Is it easy for our foreign guests to travel by public transport in Latvia, Estonia and Finland?

Summer is the best time of the year for rural tourism to relax from a city rush and enjoy the beauty of Latvian nature. Peaceful countryside idyll, bird watching, trying local specialities and participation in traditional arts and crafts workshops – these are just a few of activities that foreign guest wish to experience, thus giving preference to visit the countries of Central Baltic Sea – Latvia, Estonia and Finland instead of many other attractive travel destinations.

To find out the viewpoints of foreign guests in the above mentioned countries regarding their experience of traveling by public transport, the partners of INTERREG Central Baltic Sea “CAITO – Meta cluster for attracting the Japanese tourism market” project group conducted structured interviews with a wide range of rural tourism stakeholders. The central focus of the CAITO project is Japanese tourists, since the number of their visits is increasing due to growing concerns of geopolitical instability in other so far popular tourism destinations in Europe. Changes in lifestyle also play important role – there is an increasing trend to spend more time in fresh air, taste eco products and try local traditions, which is available outside cities in rural areas.

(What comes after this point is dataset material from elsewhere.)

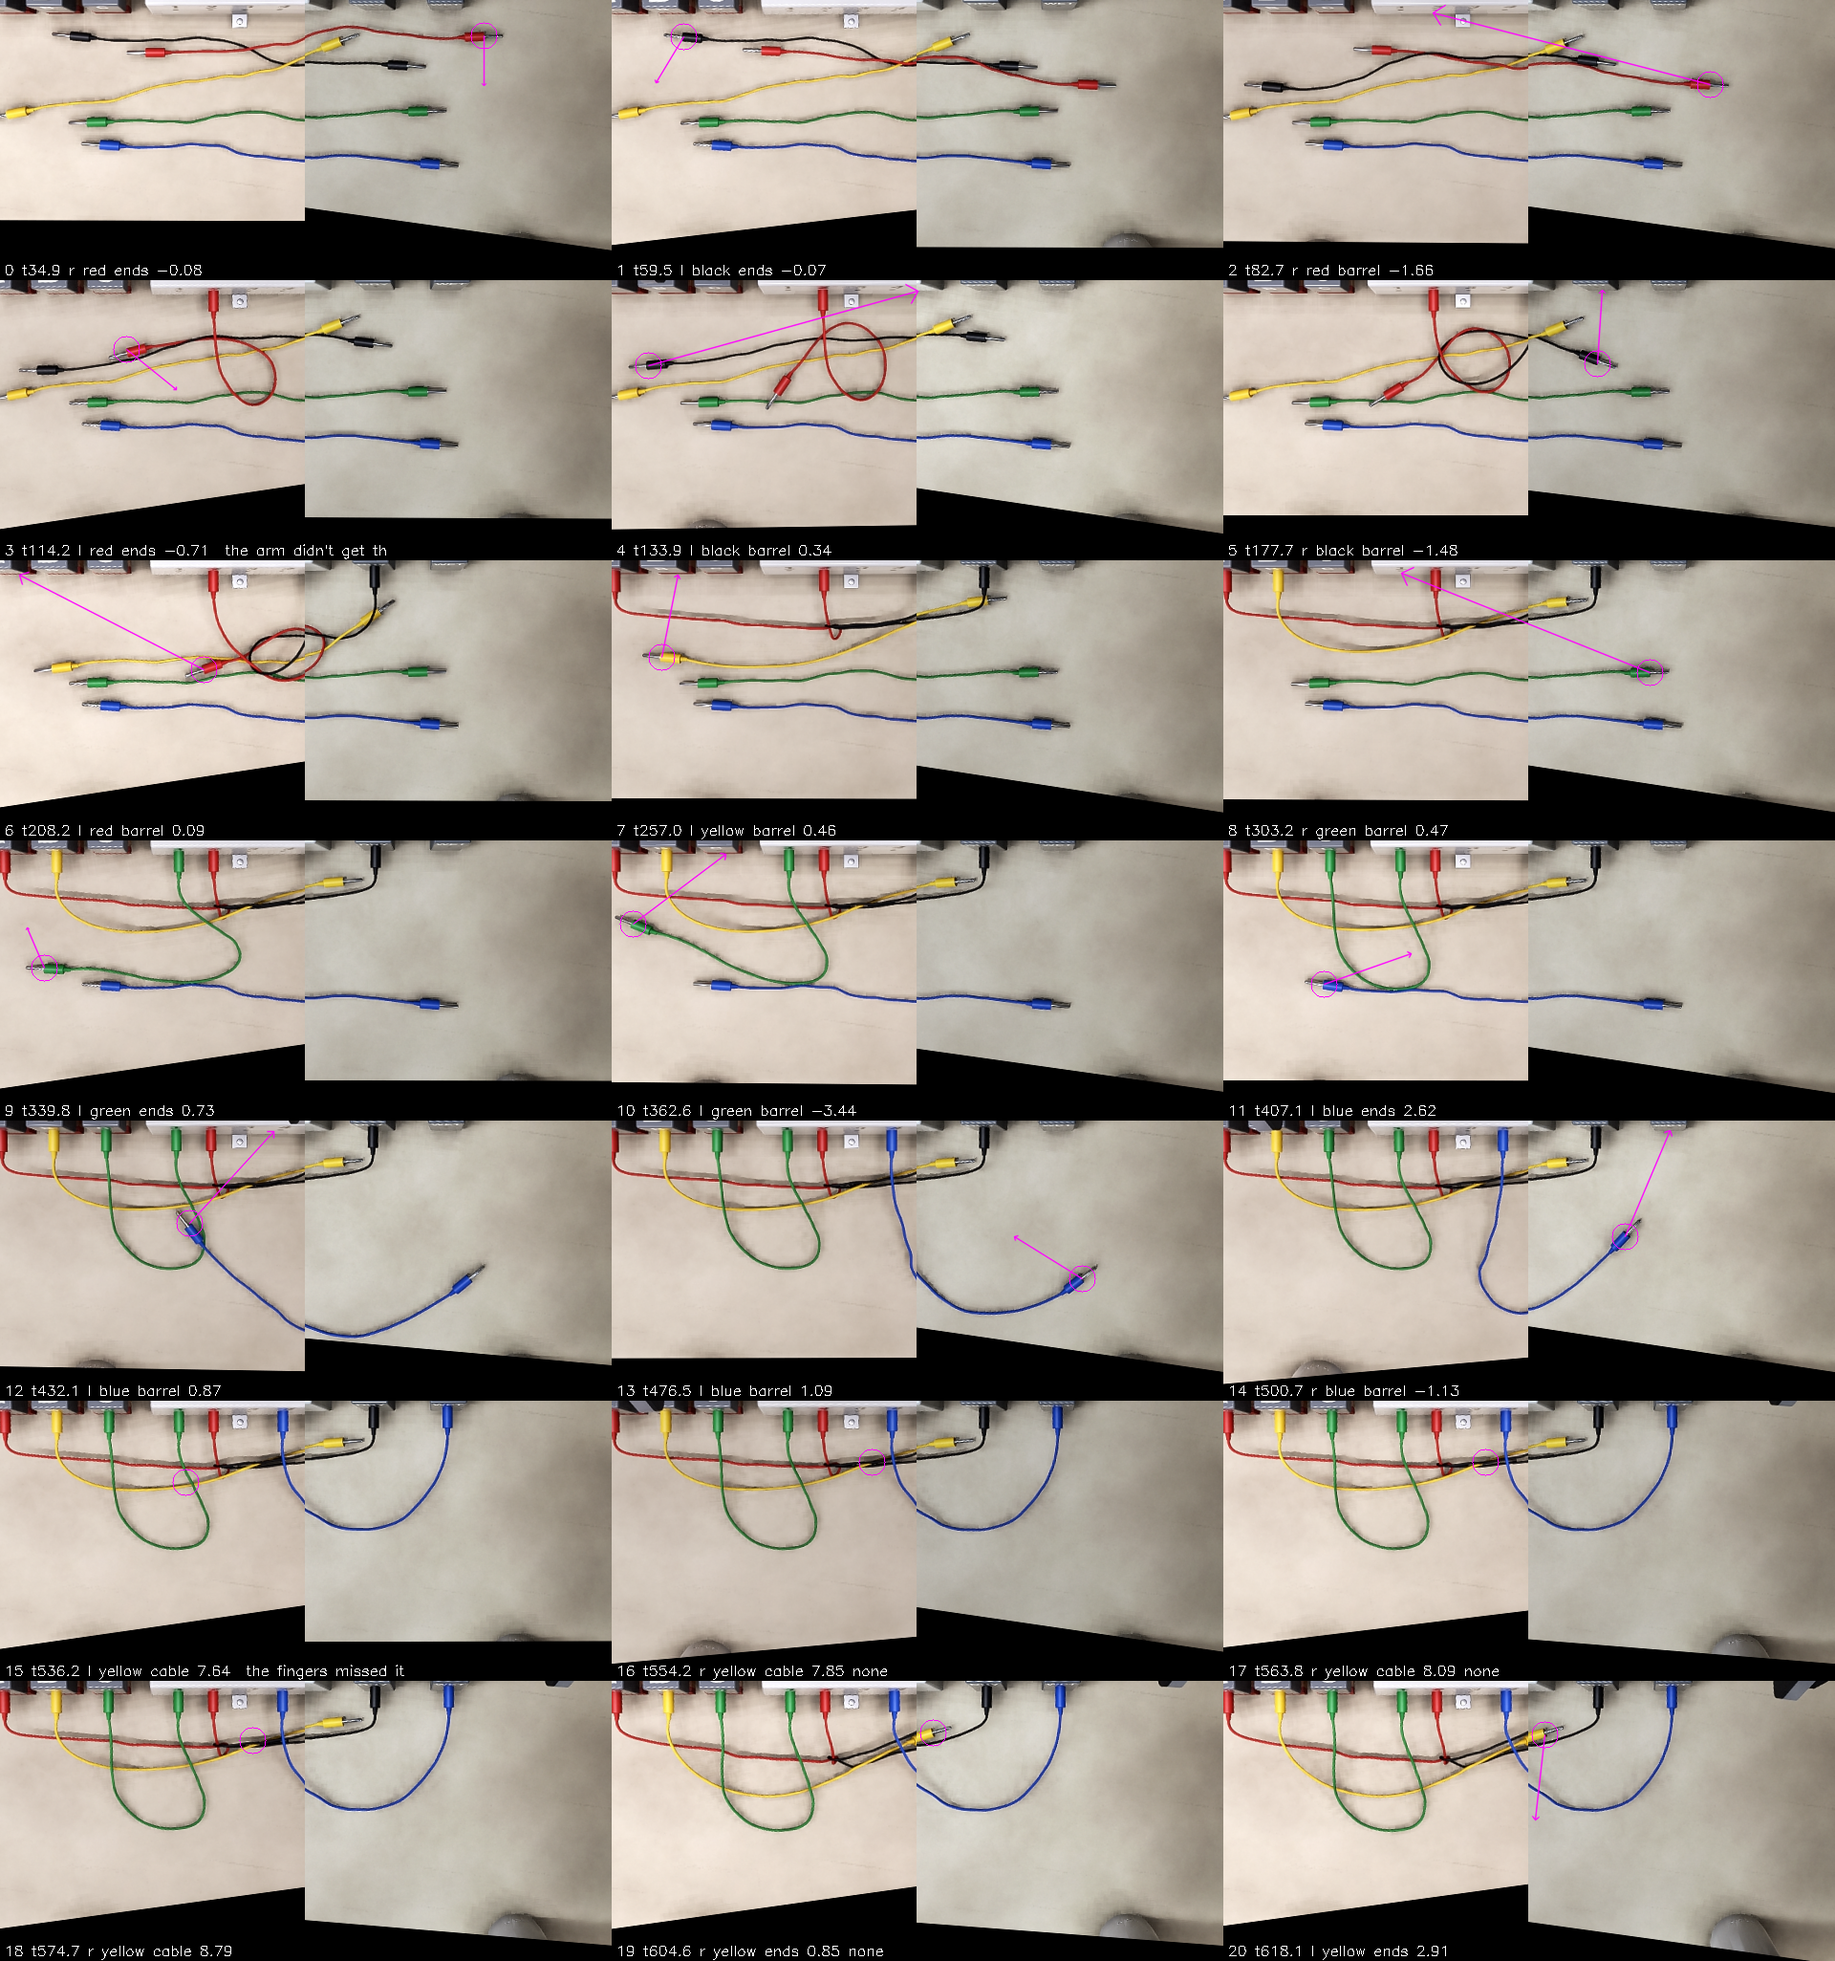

Tourists who have visited Latvia, Estonia and Finland admit that in the cities public transport system is good, various modes of public transport are optimally integrated to meet the needs of passengers. However, in remote rural areas the situation is not as optimistic – there is a need for more frequent trains/buses, and timetables of various modes of transport often are not integrated causing problems with travel planning.

As tourists often wish to see as many sightseeing objects of one area as possible, it is highly important to have a well-planned route, which efficiently combines several modes of transport. Research results show that currently there are just a few internet sites available where travellers can obtain information about all transport services’ providers, as each transport enterprise mainly provides information only about its own routes, thus travellers often have problems to combine routes of two or more different transport service providers. Moreover, buying tickets is another challenge as, unlike in most of cities, in rural areas traffic time-tables (directions, departure/arrival times) are available only in official language but not in English. A significant problem for travellers in Latvia is that, in accordance with the Latvian State Language Law (Article 21 of the State Language Law), all information that is intended for the public and provided by state or local government institutions must be in Latvian only with a few exceptions (for example, information in international transport centres).

It is easy to find information in Google, but internet access at affordable prices is also essential, which often is a problem for people outside the EU. Visitors to Europe usually have some experience in rural tourism and thus are better prepared for exploring certain places, but most Japanese tourists do not know that there are a lot of nice places in the countryside in our region, so it would be helpful to add transport links with short explanations in English to internet sites, so that visitors themselves could find the necessary information.

Although electronic tickets are accepted on buses and trains of almost all transport companies in the cities, they should, in most cases, be printed on paper. Moreover, it is problematic to purchase tickets for bus ride in rural areas, and although tickets can be bought on-the-go if there are free seats, for many travellers, especially traveller groups, this does not seem a safe way how to plan their route.

One of the research findings suggests that, currently rural bus networks are designed for local people to be used on a daily basis. In particular, in the remote rural areas, “on-demand transport services”/ “dial-a-bus” are increasingly being introduced, resulting in less frequent access to scheduled transport services. This makes it increasingly difficult for tourists to develop timely travel routes and buy tickets well in advance before the date of the trip.

As foreign travellers admit, although people in rural areas are usually kind and responsive, for them it is often difficult to communicate in English; thus, if the bus driver does not speak English, it is almost impossible for foreign tourists to find out at which stop they should get off. In this regard, positive changes are expected in 2021, when Latvian bus route contracts will be renewed as part of the procurement procedure, by which it is intended to provide a stop announcement system on buses in audible and written form on video display screens.